As a member of the Scotch Malt Whisky Society, I receive periodic mailings from their magazine Outturn. It was from one of those mailings that I ordered a couple of bottles of their unique, cask-strength whisky. The bottles are production runs that are literally limited to what is left in the cask. Each of the bottles comes with a unique numbering system indicating the distillery and the cask number as well as an odd title that references one of the comments from the tasting panel.

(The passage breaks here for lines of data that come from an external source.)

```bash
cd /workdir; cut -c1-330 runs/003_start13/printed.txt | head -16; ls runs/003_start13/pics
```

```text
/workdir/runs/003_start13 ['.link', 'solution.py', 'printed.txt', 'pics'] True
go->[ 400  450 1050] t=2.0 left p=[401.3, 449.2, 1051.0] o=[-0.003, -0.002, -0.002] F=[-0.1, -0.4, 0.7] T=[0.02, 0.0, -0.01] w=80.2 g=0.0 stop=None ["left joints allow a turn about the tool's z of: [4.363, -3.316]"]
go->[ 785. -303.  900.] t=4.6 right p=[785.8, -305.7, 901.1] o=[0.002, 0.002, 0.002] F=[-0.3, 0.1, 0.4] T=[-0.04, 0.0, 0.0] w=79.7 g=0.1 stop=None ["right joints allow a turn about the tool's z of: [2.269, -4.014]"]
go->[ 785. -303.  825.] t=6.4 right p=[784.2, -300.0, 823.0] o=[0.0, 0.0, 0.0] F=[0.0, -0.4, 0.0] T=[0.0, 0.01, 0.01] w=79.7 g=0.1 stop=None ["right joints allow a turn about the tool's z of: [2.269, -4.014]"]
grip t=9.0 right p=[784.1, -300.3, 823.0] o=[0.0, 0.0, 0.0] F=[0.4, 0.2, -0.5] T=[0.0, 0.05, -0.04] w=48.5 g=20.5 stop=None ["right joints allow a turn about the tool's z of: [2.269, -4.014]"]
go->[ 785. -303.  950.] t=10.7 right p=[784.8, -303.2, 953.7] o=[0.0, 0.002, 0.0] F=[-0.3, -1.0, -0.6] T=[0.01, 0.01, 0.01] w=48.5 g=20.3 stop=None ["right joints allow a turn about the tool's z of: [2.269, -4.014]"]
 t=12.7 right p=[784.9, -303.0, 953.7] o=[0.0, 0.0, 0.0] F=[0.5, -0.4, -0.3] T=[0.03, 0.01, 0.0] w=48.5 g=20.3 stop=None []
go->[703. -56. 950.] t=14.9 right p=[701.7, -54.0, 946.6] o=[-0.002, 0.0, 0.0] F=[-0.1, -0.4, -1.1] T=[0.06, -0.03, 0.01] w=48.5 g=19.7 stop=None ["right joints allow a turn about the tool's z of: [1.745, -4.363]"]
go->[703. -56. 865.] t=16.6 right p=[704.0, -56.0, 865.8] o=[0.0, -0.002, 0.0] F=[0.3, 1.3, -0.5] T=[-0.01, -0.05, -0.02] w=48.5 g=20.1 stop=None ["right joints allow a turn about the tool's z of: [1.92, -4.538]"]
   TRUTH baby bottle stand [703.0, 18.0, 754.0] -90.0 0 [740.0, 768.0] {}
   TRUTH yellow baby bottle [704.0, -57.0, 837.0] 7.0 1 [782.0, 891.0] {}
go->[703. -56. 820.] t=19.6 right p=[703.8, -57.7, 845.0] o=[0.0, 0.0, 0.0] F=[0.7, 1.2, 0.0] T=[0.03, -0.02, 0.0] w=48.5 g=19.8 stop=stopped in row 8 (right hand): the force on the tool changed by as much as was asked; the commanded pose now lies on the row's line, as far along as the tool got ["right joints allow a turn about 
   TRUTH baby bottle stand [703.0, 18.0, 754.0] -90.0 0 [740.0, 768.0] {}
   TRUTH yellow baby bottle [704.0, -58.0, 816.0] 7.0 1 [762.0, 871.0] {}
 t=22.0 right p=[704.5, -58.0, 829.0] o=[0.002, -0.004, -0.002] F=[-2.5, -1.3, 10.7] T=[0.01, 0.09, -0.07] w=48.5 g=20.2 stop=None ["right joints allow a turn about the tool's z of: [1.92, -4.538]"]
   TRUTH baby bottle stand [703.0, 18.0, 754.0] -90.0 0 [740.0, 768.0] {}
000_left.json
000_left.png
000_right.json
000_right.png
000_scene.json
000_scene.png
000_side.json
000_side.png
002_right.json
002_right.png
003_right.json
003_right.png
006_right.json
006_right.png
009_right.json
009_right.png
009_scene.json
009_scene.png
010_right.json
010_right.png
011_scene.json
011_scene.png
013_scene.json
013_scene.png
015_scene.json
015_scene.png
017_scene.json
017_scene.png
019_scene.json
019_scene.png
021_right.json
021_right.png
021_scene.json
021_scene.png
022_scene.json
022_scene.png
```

This evening I opened bottle number 93.36 Spicy Sausage & Chocolate Sauce., one of only 329 bottles.
Having gone out to the web and found the distillery decoder at a Danish whisky site, I was able to determine that the 93 is assigned to Glen Scotia, a Campbeltown distillery with a rather sketchy production history and the long rumored haunting by a former owner who drowned himself in the Campbeltown Loch after the distillery closed (for the first time) in 1928.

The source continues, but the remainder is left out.